I felt a little pang. Would Riley have done the same over me? Or was it only Paige who affected him so deeply?
“Why don’t you take a quick shower? I was thinking we should go stake out the lobby, in case she tries to slip away.”
“Good idea. I’ll be right back.” Riley shut his laptop and wagged a finger me. “No peeking. I’m not sure about what I’ve written. Let me digest it first, and then you can look when I’m ready. Okay?”
“Okay.” I poured myself a cup of coffee while Riley headed to the bathroom. Might as well try to perk myself up. We had a
long night ahead.
CARTER
Someone shook my shoulder. The hand on my arm was small, feminine, the fingernails lightly pressing into my skin. Paige? I opened my eyes to take in a gorgeous Latina standing in front of me. Riley was still snoozing, his head pillowed on my other shoulder.
The woman motioned to him. “That must be Riley.
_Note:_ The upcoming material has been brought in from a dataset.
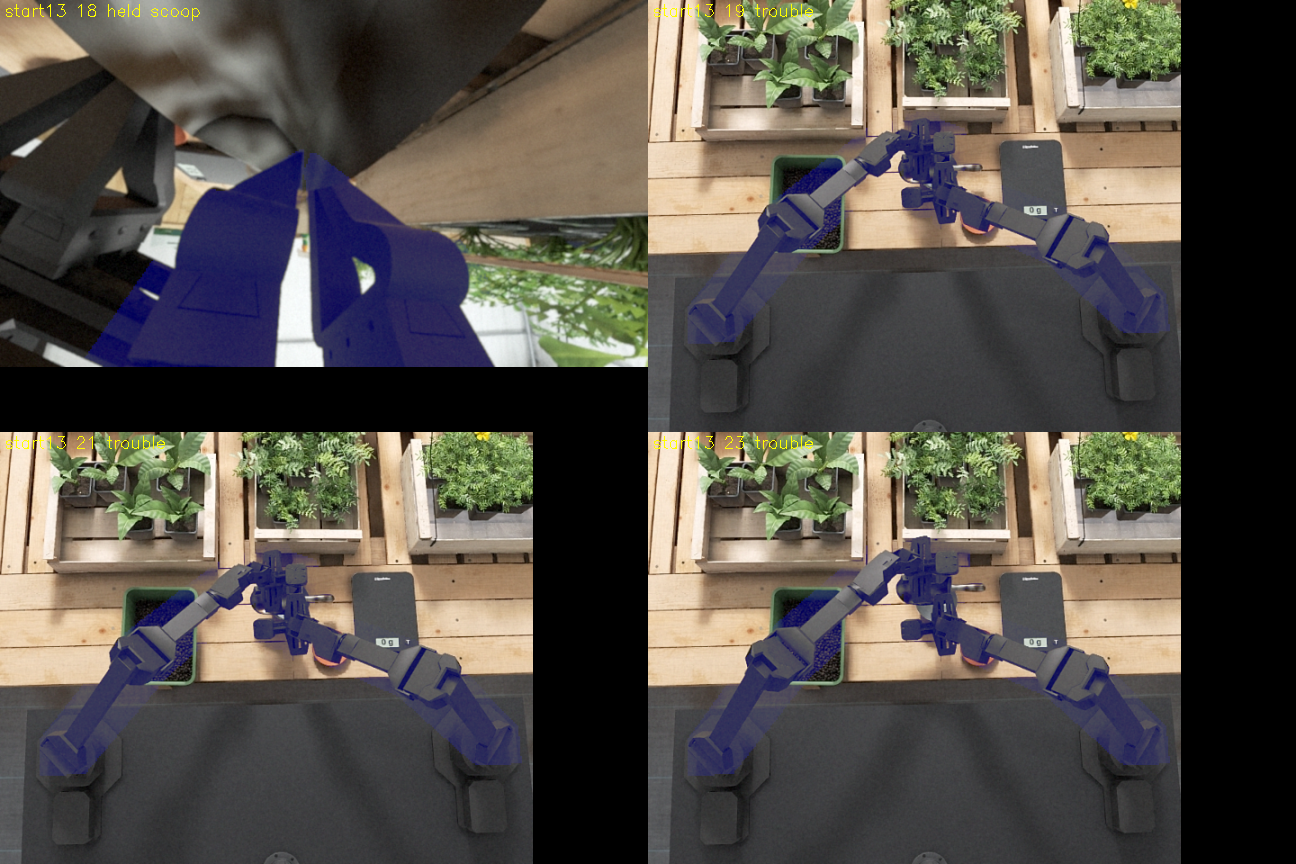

And you must be Carter.” She was wearing a dark green figure-hugging dress that made me want to whistle in appreciation.
“And you are?” I asked, my voice raspy with sleep.
“Arianna Rodriguez. Paige’s boss.”
I looked around the hotel lobby, my gut tightening in alarm. “Has she left already?”
Arianna flipped a mass of shiny black hair over her shoulder and took a seat in the chair next to the couch we were sitting on. “You’d better wake him up for this.”
I shook Riley awake, glad that he’d gotten some sleep instead of spending the whole night fretting. I glanced at my watch. Seven AM.
“What’s going on?” Riley asked, yawning and stretching, his eyes finally latching on to Arianna and widening. He looked at me. “Who’s this lovely creature?” he asked.
I smirked. Riley never missed a beat. Except when it came to Paige. “Arianna Rodriguez. Paige’s boss.”
He straightened and ran a hand over his hair. “Fuck. I mean—”
Arianna smiled and waved his words away. “I’ve been cursing since I was twelve. Don’t worry about my tender ears.”
“Is Paige here?” he asked, the hope in his voice giving me another pang.
Arianna shook her head slowly. “I’m afraid not. She checked out yesterday afternoon and spent the night at Heathrow waiting for a flight out. We crossed paths a few hours ago.”
“Fuck!” he said, and slammed his bruised hand onto the cushion beside him. “I knew we should have gone after her.”
I put a hand on his shoulder. “I’m sorry I made the wrong call.”
Arianna shook her head again. “I don’t think you could’ve stopped her, no matter what you did. She was still a mess when I saw her right before she got on the plane.”